Ayer tuve una experiencia que me llevó a pensar que estaba a punto de obtener la diplomatura de "Lelo" o “Poco avispado” que parezco estar persiguiendo deliberadamente en los últimos tiempos.

Después de estar pasenado y olfateando exquisiteces en una feria del Pez espada,  donde los platos se servían generosos y a precios sumamente atractivos, fuimos a cenar a una fonda nada especial aunque de aspecto agradable.

Los precios anunciados eran también muy sugerentes al bolsillo y la carta al paladar.  Desde que nos sentamos, el camarero nos trató con una familiaridad poco habitual, verdaderamente cercana, una amabilidad que lindaba con la lisonja, con la zalamería, con la confianza de corral. Mano en hombro, tuteo de colegas, en fin, buenas dósis de cálidez en el trato.

Antes de llevar a la mesa lo que ordenamos, nos sirvió unas  aceitunitas negras, un platito tamaño postre con unos moluscos filipinos llamados Buzios, nada malos, y otro platito del mismo tamaño con ocho o nueve mejillones, aliñados con cebolla y pimientos a la vinagreta. Además de pan y deliciosa mantequilla salada, y entonces yo me deshice en elogios hacia tal atención, hasta me mostré incluso proclive a reconocer semejante presente súbito, con una jugosa e inusual propina llegado el momento de la despedida.

Luego vinieron los platos solicitados, terminamos de jantar. Y hasta nos alegramos por el arribo de un buen número de comensales a aquella parroquia de profunda calidez humana y buena onda, ya que a nuestra temprana llegada estaba vacía de clientes.

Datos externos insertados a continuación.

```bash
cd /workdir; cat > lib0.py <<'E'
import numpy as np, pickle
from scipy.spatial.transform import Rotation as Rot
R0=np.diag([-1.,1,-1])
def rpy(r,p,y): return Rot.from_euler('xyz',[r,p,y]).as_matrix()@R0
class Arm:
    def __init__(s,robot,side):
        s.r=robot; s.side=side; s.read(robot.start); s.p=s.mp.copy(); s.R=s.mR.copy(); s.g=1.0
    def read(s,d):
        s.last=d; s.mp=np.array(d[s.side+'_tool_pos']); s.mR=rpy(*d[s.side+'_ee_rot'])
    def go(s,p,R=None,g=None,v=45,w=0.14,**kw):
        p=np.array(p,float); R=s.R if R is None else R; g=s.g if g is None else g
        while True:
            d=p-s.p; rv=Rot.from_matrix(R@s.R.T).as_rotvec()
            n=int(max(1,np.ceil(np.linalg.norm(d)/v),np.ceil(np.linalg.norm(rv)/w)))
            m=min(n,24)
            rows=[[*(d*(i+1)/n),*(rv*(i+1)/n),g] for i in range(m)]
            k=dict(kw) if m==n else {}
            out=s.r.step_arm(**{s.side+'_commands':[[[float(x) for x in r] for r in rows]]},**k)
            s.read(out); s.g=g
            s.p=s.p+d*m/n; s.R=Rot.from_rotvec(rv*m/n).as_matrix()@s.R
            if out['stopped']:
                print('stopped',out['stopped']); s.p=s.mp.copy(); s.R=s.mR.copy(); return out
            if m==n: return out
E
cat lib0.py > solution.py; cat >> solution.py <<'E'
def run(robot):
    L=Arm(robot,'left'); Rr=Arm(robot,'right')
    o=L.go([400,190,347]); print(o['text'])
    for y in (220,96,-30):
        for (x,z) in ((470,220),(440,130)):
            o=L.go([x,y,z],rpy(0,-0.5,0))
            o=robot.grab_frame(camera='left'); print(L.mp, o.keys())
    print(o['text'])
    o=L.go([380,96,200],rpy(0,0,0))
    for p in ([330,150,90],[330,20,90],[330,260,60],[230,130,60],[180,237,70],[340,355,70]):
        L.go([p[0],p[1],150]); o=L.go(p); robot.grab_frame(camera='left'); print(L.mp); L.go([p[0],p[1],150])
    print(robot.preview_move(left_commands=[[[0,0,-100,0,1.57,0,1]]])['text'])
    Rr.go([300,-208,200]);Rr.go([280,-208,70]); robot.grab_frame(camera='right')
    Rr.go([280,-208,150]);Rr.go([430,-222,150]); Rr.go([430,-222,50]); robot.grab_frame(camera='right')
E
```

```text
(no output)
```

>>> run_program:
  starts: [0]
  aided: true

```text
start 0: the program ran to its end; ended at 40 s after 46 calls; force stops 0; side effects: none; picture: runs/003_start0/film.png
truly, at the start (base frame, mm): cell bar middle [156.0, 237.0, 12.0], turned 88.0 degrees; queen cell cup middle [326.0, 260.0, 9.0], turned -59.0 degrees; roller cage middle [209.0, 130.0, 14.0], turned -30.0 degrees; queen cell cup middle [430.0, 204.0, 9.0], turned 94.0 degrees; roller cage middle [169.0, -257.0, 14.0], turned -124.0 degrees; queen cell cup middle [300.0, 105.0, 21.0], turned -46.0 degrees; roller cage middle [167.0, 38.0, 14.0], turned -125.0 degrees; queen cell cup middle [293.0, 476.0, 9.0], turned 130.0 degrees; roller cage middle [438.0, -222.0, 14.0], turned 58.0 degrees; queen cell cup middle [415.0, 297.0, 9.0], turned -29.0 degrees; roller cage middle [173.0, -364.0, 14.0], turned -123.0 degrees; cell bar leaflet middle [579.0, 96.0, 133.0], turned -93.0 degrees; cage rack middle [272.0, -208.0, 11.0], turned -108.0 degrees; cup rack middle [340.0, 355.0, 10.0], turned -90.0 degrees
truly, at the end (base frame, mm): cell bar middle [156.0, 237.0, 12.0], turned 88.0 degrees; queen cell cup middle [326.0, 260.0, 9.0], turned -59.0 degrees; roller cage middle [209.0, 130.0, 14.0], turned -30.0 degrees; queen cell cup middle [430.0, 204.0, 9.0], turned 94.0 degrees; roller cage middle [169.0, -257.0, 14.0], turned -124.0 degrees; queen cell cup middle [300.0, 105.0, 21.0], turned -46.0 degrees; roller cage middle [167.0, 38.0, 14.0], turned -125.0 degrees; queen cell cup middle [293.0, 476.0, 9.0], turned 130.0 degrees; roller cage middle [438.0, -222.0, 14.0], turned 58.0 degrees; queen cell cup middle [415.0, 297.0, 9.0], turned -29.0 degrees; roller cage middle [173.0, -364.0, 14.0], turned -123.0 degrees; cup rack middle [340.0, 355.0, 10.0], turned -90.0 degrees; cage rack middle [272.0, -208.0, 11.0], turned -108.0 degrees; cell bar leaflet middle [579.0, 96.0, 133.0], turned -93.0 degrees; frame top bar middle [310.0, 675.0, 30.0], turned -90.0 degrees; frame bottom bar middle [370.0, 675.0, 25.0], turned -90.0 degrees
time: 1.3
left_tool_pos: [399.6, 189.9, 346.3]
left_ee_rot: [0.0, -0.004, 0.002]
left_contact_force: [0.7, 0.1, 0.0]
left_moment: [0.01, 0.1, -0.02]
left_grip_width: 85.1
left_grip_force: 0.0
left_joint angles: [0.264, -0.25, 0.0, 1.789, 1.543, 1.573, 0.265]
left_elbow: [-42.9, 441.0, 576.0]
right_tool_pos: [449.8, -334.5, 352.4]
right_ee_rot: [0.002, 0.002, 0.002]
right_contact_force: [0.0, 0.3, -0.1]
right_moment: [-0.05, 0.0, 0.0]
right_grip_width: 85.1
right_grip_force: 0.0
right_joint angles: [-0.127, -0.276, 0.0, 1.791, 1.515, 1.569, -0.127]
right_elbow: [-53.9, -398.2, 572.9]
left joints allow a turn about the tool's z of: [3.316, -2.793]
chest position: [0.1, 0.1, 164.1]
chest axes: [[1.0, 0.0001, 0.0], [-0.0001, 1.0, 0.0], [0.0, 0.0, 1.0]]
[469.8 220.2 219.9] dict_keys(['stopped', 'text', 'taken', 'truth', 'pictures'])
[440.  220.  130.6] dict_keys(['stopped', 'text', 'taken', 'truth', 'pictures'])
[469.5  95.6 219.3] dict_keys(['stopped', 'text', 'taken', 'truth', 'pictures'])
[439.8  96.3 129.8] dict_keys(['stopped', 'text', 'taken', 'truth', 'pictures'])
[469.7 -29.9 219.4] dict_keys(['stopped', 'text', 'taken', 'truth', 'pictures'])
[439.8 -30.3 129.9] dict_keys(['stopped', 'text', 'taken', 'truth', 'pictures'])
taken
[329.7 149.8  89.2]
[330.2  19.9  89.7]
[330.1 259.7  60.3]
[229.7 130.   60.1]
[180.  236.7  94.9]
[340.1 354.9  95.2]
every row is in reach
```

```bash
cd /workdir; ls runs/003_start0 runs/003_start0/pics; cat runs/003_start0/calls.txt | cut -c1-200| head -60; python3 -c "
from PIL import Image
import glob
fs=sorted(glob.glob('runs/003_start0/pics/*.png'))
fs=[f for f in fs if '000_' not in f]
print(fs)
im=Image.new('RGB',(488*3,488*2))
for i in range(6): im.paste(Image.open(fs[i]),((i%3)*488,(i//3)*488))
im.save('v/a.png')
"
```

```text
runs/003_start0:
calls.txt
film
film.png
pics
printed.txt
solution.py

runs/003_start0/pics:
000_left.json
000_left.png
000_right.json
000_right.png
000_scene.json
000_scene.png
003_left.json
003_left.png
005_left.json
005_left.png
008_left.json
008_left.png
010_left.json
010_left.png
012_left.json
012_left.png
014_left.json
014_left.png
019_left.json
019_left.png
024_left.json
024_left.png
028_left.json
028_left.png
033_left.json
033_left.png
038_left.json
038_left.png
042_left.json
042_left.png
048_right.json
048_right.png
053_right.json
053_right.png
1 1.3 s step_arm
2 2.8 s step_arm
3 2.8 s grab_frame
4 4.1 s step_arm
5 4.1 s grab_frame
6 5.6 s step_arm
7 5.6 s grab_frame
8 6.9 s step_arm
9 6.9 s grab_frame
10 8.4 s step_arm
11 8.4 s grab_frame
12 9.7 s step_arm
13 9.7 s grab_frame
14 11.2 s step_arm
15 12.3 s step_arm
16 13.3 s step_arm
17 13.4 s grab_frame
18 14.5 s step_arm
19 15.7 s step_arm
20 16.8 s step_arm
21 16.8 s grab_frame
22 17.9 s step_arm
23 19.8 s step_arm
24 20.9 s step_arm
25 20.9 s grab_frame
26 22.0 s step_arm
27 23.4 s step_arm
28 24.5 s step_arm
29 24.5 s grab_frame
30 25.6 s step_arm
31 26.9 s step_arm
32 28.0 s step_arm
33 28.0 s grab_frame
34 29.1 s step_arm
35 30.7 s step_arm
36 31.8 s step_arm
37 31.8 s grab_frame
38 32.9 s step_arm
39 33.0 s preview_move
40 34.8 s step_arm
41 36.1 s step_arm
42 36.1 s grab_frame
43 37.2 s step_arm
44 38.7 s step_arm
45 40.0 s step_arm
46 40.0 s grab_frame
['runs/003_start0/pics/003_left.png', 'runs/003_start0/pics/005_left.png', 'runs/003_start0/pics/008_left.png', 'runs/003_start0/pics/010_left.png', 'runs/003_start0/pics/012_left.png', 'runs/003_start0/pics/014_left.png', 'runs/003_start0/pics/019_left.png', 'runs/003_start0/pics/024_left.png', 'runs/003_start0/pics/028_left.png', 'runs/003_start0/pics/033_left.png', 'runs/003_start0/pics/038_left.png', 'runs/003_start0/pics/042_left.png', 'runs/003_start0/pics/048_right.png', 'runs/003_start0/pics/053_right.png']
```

Estábamos a punto de caramelo, orondos, pletóricos, rozagantes y de súbito un color pálido asaltó el rostro de Patricia reflejando en el vidrio de la ventana contigua todo el dolor de una traición, el rictus de su semblante contagió mis tendones faciales, al escuchar el monto numérico registrado en el papelillo que el simpaticón camarero nos acercó atendiendo a mi petición de:

-¡La cuenta por favor!

Nos había clavado más del doble de lo que habíamos deglutido imbuidos en la ternura, embebidos en la experiencia de la generosidad entre extraños. Desarmados ante tanto repentino amor. Cada otrora alabada delicia pasó a ser un mísero platito con un precio desorbitado, introducido de manera sibilina, subrepticia, en la paz de nuestra presupuestada alegría.

Nos marchamos sin sospechar donde se habría ido toda nuestra experiencia, todo nuestra cancha, acodados a que barra de cual remoto bar yacerían cabizbajos mis años de calle.

Por el bien de la paz estival decidí pasar por alto el desliz, no obstante  quedó el resquemor, la espina atravesada, o una imagen más soez. 

Hace unos minutos, en la pensión Corredoura de Caldelas, un pueblo precioso entre montes boscosos del norte de Portugal, cercano a Braga, la chica de la recepción se acercó con una sonrisa, ofreciéndonos un aperitivo a mi mujer, a mi hijo y a este humilde servidor, mientras consultábamos nuestros malditos correos con el wi fi del living room, cauto, acepté un café, de estos ricos caldos de esta tierra, ofreció además un oporto y un refresco para el niño y como un resorte dijimos a una voz:

-No gracias, estamos bien- y mi mujer y yo nos miramos recordando la herida aún fresca de la aguja envenenada.

Una vez terminé de saborear al café, le pregunté a la simpática recepcionista por el precio, y entonces asustado, paralizado por el terror, a punto de quebrarme, la escuché decir cual bálsamo a mi ya fláccida,  inasistida y torpedeada filosofía, mezcla de hipismo, rastafari y krishnamurti trasnochados, o bien como castigo a mi apresurada desesperanza:

-No señor, no es nada, todo lo que quisiesen tomar era una oferta gratuita, una cortesía de la casa!